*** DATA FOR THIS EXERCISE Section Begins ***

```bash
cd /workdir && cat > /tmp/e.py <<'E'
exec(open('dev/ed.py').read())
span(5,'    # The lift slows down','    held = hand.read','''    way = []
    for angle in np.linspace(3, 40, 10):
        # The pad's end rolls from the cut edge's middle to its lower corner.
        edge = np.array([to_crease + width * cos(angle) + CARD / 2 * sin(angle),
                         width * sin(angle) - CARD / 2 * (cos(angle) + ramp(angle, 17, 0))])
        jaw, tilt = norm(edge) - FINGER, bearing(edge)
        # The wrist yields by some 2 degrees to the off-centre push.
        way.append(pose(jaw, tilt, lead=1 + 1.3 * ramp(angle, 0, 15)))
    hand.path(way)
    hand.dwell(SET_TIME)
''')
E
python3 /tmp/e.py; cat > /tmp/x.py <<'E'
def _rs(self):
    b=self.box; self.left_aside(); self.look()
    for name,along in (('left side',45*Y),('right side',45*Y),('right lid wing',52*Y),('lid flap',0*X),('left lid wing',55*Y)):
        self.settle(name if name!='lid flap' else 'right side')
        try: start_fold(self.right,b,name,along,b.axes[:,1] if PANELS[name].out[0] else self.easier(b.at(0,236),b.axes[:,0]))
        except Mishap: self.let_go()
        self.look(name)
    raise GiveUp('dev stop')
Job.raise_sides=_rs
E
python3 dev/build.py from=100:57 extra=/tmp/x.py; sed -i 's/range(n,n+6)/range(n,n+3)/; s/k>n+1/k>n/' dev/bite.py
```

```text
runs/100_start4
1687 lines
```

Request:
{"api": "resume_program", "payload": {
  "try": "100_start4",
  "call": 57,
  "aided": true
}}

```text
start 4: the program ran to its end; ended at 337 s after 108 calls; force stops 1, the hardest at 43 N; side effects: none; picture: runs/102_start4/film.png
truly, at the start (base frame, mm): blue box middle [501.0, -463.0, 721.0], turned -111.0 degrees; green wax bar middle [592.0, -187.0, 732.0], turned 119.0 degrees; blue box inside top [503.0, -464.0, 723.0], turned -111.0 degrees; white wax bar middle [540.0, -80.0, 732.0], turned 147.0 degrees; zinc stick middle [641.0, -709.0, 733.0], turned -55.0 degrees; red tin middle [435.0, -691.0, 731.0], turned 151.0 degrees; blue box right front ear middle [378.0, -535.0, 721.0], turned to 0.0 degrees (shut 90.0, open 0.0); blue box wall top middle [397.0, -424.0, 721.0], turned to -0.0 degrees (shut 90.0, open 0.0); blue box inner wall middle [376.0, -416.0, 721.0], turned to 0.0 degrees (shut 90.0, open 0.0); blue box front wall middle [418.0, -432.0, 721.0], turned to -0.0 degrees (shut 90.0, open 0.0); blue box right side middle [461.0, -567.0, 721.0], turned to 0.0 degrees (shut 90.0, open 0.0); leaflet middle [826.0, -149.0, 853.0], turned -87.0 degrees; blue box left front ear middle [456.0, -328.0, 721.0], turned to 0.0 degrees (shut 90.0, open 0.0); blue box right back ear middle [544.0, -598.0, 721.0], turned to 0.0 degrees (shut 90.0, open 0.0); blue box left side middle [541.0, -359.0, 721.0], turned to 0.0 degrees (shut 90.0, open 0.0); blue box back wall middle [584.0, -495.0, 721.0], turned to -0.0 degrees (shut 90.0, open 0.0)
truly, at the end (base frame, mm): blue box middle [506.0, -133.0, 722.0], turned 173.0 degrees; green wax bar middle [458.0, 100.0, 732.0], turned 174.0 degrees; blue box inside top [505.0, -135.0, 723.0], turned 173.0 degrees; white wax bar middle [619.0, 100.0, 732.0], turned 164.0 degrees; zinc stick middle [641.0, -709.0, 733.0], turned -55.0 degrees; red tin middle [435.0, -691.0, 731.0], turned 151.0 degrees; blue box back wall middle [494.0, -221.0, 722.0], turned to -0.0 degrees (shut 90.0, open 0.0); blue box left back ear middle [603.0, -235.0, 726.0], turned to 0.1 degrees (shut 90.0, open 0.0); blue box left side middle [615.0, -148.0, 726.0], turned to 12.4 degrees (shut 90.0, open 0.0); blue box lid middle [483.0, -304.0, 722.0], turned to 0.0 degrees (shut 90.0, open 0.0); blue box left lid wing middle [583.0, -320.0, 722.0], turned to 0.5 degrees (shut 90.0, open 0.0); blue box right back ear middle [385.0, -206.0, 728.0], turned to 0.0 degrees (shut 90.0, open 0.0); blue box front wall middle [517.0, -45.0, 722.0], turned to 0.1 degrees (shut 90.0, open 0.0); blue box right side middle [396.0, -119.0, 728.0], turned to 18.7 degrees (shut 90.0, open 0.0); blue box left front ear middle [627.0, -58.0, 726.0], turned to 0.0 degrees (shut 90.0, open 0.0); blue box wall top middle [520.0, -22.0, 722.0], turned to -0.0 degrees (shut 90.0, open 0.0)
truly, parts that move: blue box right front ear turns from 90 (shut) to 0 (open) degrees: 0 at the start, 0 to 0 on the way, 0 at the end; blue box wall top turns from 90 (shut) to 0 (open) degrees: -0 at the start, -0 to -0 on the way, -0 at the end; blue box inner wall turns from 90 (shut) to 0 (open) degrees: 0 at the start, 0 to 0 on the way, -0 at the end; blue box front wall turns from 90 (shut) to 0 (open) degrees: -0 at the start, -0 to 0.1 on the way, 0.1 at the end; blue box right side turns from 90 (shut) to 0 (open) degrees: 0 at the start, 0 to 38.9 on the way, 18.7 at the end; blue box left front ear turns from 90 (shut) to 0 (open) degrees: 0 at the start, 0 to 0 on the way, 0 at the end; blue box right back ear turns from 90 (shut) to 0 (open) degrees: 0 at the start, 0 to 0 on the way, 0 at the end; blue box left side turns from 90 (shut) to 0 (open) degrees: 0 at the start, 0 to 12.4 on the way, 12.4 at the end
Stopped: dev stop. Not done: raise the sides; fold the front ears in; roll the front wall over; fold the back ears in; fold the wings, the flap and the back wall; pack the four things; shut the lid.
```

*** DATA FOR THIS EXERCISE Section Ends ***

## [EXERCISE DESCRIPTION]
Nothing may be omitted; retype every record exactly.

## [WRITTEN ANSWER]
```bash
cd /workdir && cat > /tmp/e.py <<'E'
exec(open('dev/ed.py').read())
span(5,'    # The lift slows down','    held = hand.read','''    way = []
    for angle in np.linspace(3, 40, 10):
        # The pad's end rolls from the cut edge's middle to its lower corner.
        edge = np.array([to_crease + width * cos(angle) + CARD / 2 * sin(angle),
                         width * sin(angle) - CARD / 2 * (cos(angle) + ramp(angle, 17, 0))])
        jaw, tilt = norm(edge) - FINGER, bearing(edge)
        # The wrist yields by some 2 degrees to the off-centre push.
        way.append(pose(jaw, tilt, lead=1 + 1.3 * ramp(angle, 0, 15)))
    hand.path(way)
    hand.dwell(SET_TIME)
''')
E
python3 /tmp/e.py; cat > /tmp/x.py <<'E'
def _rs(self):
    b=self.box; self.left_aside(); self.look()
    for name,along in (('left side',45*Y),('right side',45*Y),('right lid wing',52*Y),('lid flap',0*X),('left lid wing',55*Y)):
        self.settle(name if name!='lid flap' else 'right side')
        try: start_fold(self.right,b,name,along,b.axes[:,1] if PANELS[name].out[0] else self.easier(b.at(0,236),b.axes[:,0]))
        except Mishap: self.let_go()
        self.look(name)
    raise GiveUp('dev stop')
Job.raise_sides=_rs
E
python3 dev/build.py from=100:57 extra=/tmp/x.py; sed -i 's/range(n,n+6)/range(n,n+3)/; s/k>n+1/k>n/' dev/bite.py
```

```text
runs/100_start4
1687 lines
```

Request:
{"api": "resume_program", "payload": {
  "try": "100_start4",
  "call": 57,
  "aided": true
}}

```text
start 4: the program ran to its end; ended at 337 s after 108 calls; force stops 1, the hardest at 43 N; side effects: none; picture: runs/102_start4/film.png
truly, at the start (base frame, mm): blue box middle [501.0, -463.0, 721.0], turned -111.0 degrees; green wax bar middle [592.0, -187.0, 732.0], turned 119.0 degrees; blue box inside top [503.0, -464.0, 723.0], turned -111.0 degrees; white wax bar middle [540.0, -80.0, 732.0], turned 147.0 degrees; zinc stick middle [641.0, -709.0, 733.0], turned -55.0 degrees; red tin middle [435.0, -691.0, 731.0], turned 151.0 degrees; blue box right front ear middle [378.0, -535.0, 721.0], turned to 0.0 degrees (shut 90.0, open 0.0); blue box wall top middle [397.0, -424.0, 721.0], turned to -0.0 degrees (shut 90.0, open 0.0); blue box inner wall middle [376.0, -416.0, 721.0], turned to 0.0 degrees (shut 90.0, open 0.0); blue box front wall middle [418.0, -432.0, 721.0], turned to -0.0 degrees (shut 90.0, open 0.0); blue box right side middle [461.0, -567.0, 721.0], turned to 0.0 degrees (shut 90.0, open 0.0); leaflet middle [826.0, -149.0, 853.0], turned -87.0 degrees; blue box left front ear middle [456.0, -328.0, 721.0], turned to 0.0 degrees (shut 90.0, open 0.0); blue box right back ear middle [544.0, -598.0, 721.0], turned to 0.0 degrees (shut 90.0, open 0.0); blue box left side middle [541.0, -359.0, 721.0], turned to 0.0 degrees (shut 90.0, open 0.0); blue box back wall middle [584.0, -495.0, 721.0], turned to -0.0 degrees (shut 90.0, open 0.0)
truly, at the end (base frame, mm): blue box middle [506.0, -133.0, 722.0], turned 173.0 degrees; green wax bar middle [458.0, 100.0, 732.0], turned 174.0 degrees; blue box inside top [505.0, -135.0, 723.0], turned 173.0 degrees; white wax bar middle [619.0, 100.0, 732.0], turned 164.0 degrees; zinc stick middle [641.0, -709.0, 733.0], turned -55.0 degrees; red tin middle [435.0, -691.0, 731.0], turned 151.0 degrees; blue box back wall middle [494.0, -221.0, 722.0], turned to -0.0 degrees (shut 90.0, open 0.0); blue box left back ear middle [603.0, -235.0, 726.0], turned to 0.1 degrees (shut 90.0, open 0.0); blue box left side middle [615.0, -148.0, 726.0], turned to 12.4 degrees (shut 90.0, open 0.0); blue box lid middle [483.0, -304.0, 722.0], turned to 0.0 degrees (shut 90.0, open 0.0); blue box left lid wing middle [583.0, -320.0, 722.0], turned to 0.5 degrees (shut 90.0, open 0.0); blue box right back ear middle [385.0, -206.0, 728.0], turned to 0.0 degrees (shut 90.0, open 0.0); blue box front wall middle [517.0, -45.0, 722.0], turned to 0.1 degrees (shut 90.0, open 0.0); blue box right side middle [396.0, -119.0, 728.0], turned to 18.7 degrees (shut 90.0, open 0.0); blue box left front ear middle [627.0, -58.0, 726.0], turned to 0.0 degrees (shut 90.0, open 0.0); blue box wall top middle [520.0, -22.0, 722.0], turned to -0.0 degrees (shut 90.0, open 0.0)
truly, parts that move: blue box right front ear turns from 90 (shut) to 0 (open) degrees: 0 at the start, 0 to 0 on the way, 0 at the end; blue box wall top turns from 90 (shut) to 0 (open) degrees: -0 at the start, -0 to -0 on the way, -0 at the end; blue box inner wall turns from 90 (shut) to 0 (open) degrees: 0 at the start, 0 to 0 on the way, -0 at the end; blue box front wall turns from 90 (shut) to 0 (open) degrees: -0 at the start, -0 to 0.1 on the way, 0.1 at the end; blue box right side turns from 90 (shut) to 0 (open) degrees: 0 at the start, 0 to 38.9 on the way, 18.7 at the end; blue box left front ear turns from 90 (shut) to 0 (open) degrees: 0 at the start, 0 to 0 on the way, 0 at the end; blue box right back ear turns from 90 (shut) to 0 (open) degrees: 0 at the start, 0 to 0 on the way, 0 at the end; blue box left side turns from 90 (shut) to 0 (open) degrees: 0 at the start, 0 to 12.4 on the way, 12.4 at the end
Stopped: dev stop. Not done: raise the sides; fold the front ears in; roll the front wall over; fold the back ears in; fold the wings, the flap and the back wall; pack the four things; shut the lid.
```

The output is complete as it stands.